"Il n'y a pas de choix parfait", résumait récemment le ministre de la Transition écologique Nicolas Hulot. "Je suis obligé de tenir compte des éleveurs, donc je suis obligé malheureusement de prendre des mesures qui me font mal aux tripes, de dire il va quand même falloir tuer quelques loups", lançait-il ainsi à des enfants dans l'émission Au Tableau sur C8.
Résultat, le plan loup 2018-2023, publié lundi après plus d'un an de concertations tendues, fixe un plafond d'abattage de 40 loups pour 2018. Toutefois, ce nombre sera "actualisé" une fois connus les chiffres de population au printemps et porté à 10% de la population.
Fin 2016, la population était estimée à environ 360 individus, contre 292 en 2016. Et les scientifiques recommandent de ne pas abattre plus de 10 à 12% de l'effectif chaque année pour ne pas remettre en cause la viabilité de l'espèce et atteindre les 500 individus que vise le gouvernement d'ici 2023.
Ainsi, à partir de 2019, le plafond annuel sera fixé à 10% de la population, avec possibilité de relèvement à 12% "en cas d'atteinte du plafond avant la fin de l'année civile et de dommages particulièrement importants", a précisé le ministère de la Transition écologique.
Les tirs de prélèvement ne pourront se faire qu'entre septembre et décembre, mais les éleveurs pourront "toute l'année" se défendre "en cas d'attaque", a-t-il ajouté.

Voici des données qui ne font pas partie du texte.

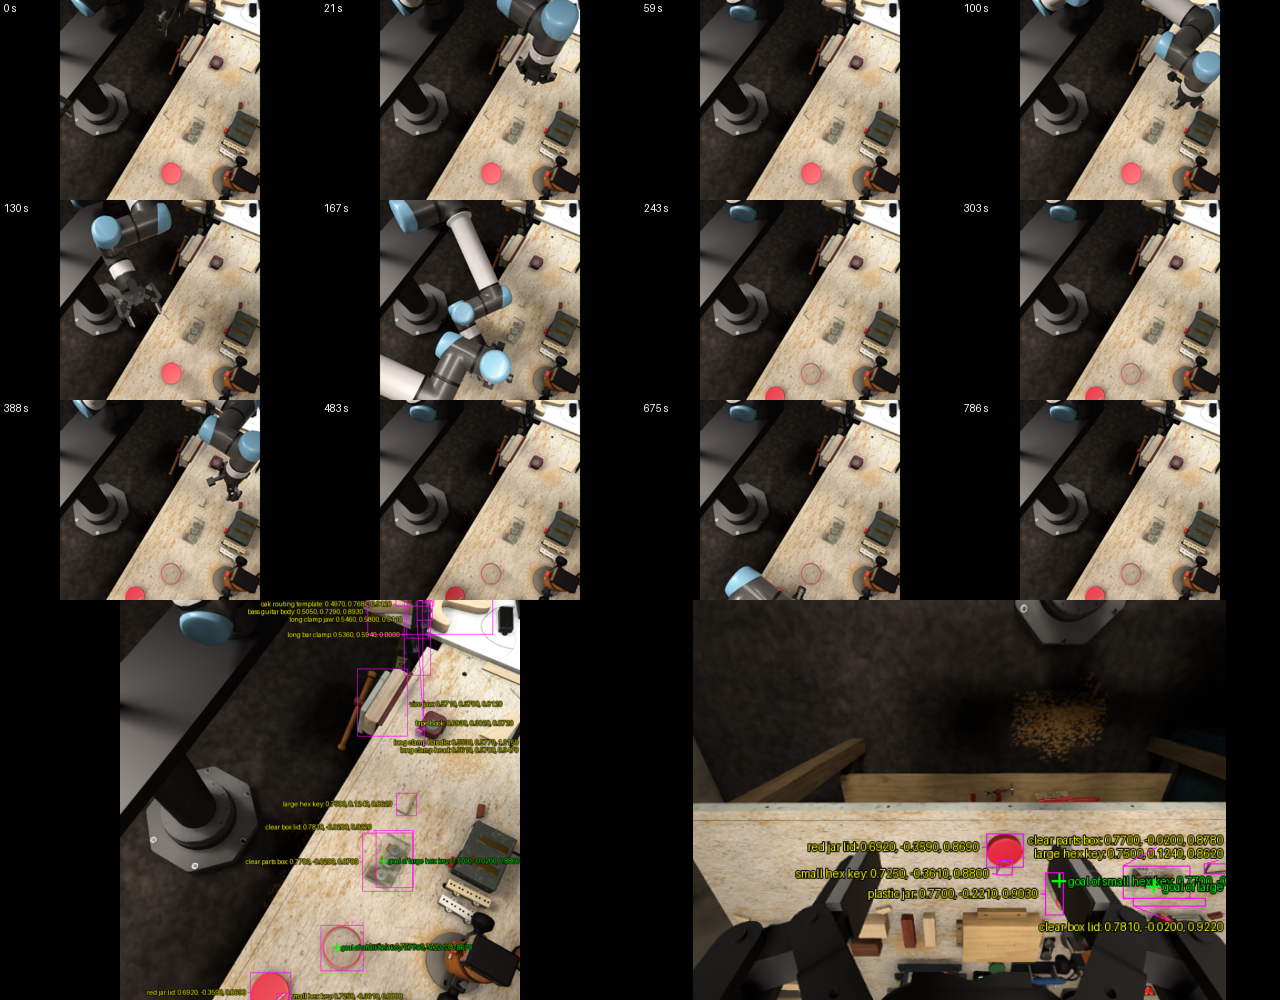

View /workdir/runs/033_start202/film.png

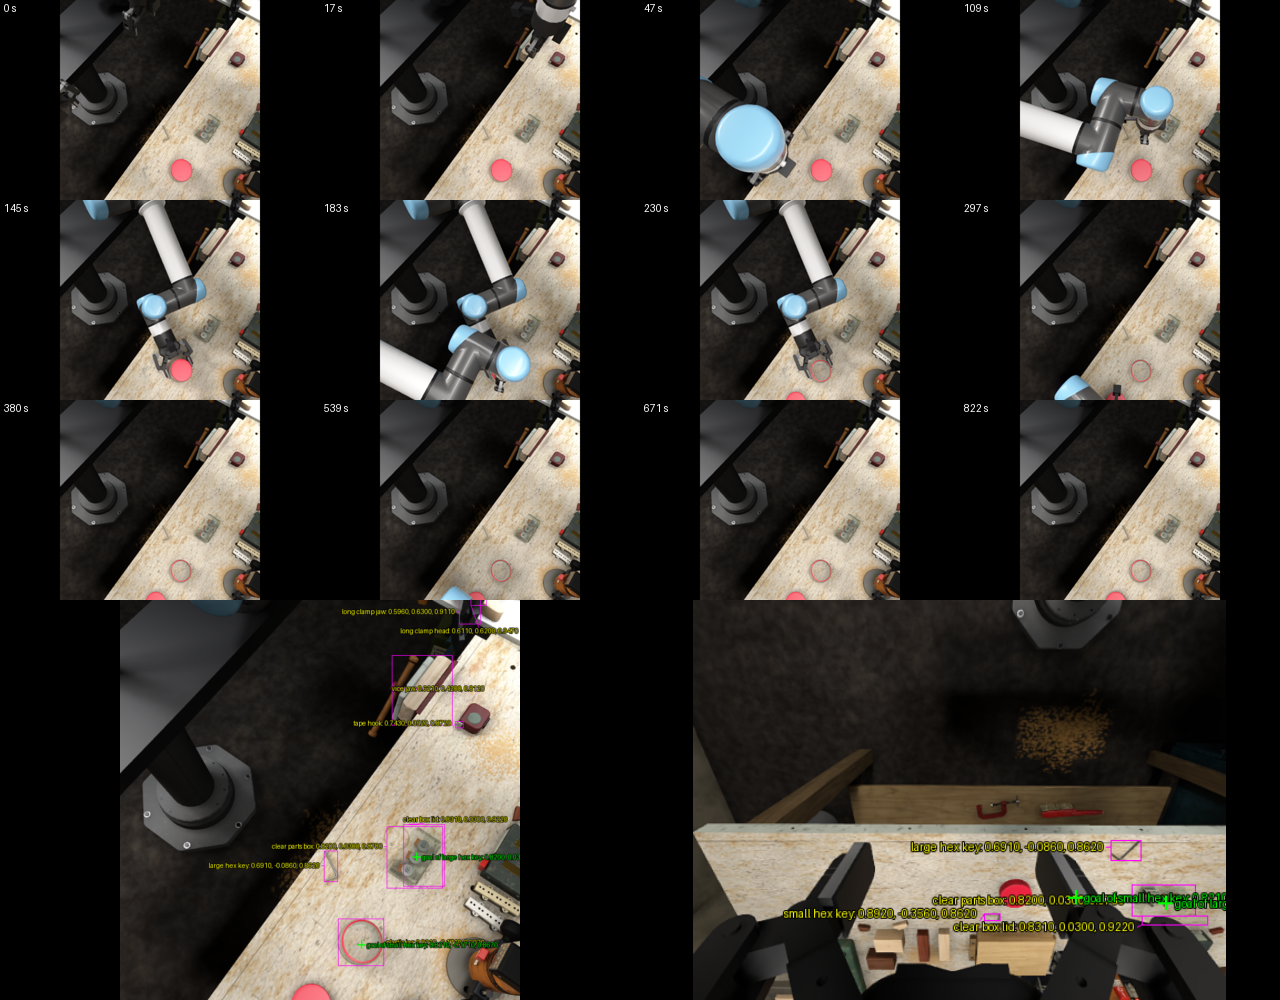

"Notre inquiétude, c'est qu'il faudra l'accord du préfet coordonnateur pour dépasser la limite des 40 loups autorisée quand il y a une attaque", a toutefois réagi la présidente de la FNSEA Christiane Lambert lors d'une conférence de presse. "Nous avons demandé qu'à chaque attaque, on tue le loup en cause. Cela permet d'éliminer le loup agressif et d'apprendre aux autres ce qui se passe quand on s'approche des troupeaux", a-t-elle ajouté.
'Dépassionner le débat'
Côté défenseurs de l'environnement, le mécanisme n'a pas non plus été bien accueilli. "Le tir indifférencié de loups est plus qu'inefficace, contreproductif (éclatement des meutes, dispersion, absence d'apprentissage de la cohabitation…)", ont commenté dans un communiqué commun plusieurs ONG dont WWF et France Nature Environnement, dénonçant un "manque de courage politique".
"L'Etat montre ainsi qu'il est dans une position défensive et qu'au lieu d'assumer un objectif de coexistence, il n'a ni le courage de rappeler le cadre de la loi ni celui d'affirmer qu'il est nécessaire que l'élevage s'adapte à la présence de cette espèce protégée", ont-elles ajouté.
"Nous faisons confiance aux acteurs et aux élus locaux pour dépassionner le débat et construire ensemble cette coexistence sur le long terme", ont commenté de leur côté Nicolas Hulot et le ministre de l'Agriculture Stéphane Travert en préambule du plan.
Espèce protégée, le loup, disparu en France dans les années 1930, est revenu par l'Italie à partir de 1992. Il est désormais présent dans les Alpes et en Provence, dans le sud du Massif central et dans l'est des Pyrénées et ses attaques se sont multipliées, de 1.400 brebis en 2000 à près de 10.000 en 2016.
Dans cette optique, le plan prévoit des aides à la protection des troupeaux (bergers pour le gardiennage, chiens, parcs électriques) et le développement de mesures de protection et d'effarouchement "innovantes".
Mesure particulièrement contestée dès l'annonce du projet, les indemnisations des éleveurs seront en revanche désormais soumises à la mise en place préalable de mesures de protection.
Une vingtaine de députés LREM de zones de montagne avaient réclamé début février une modification du plan, en particulier de cette mesure, "pas acceptable" selon eux.
Le plan plaide d'autre part pour de nouvelles études scientifiques pour mieux connaître et comprendre le comportement du loup et ses mécanismes d'attaque.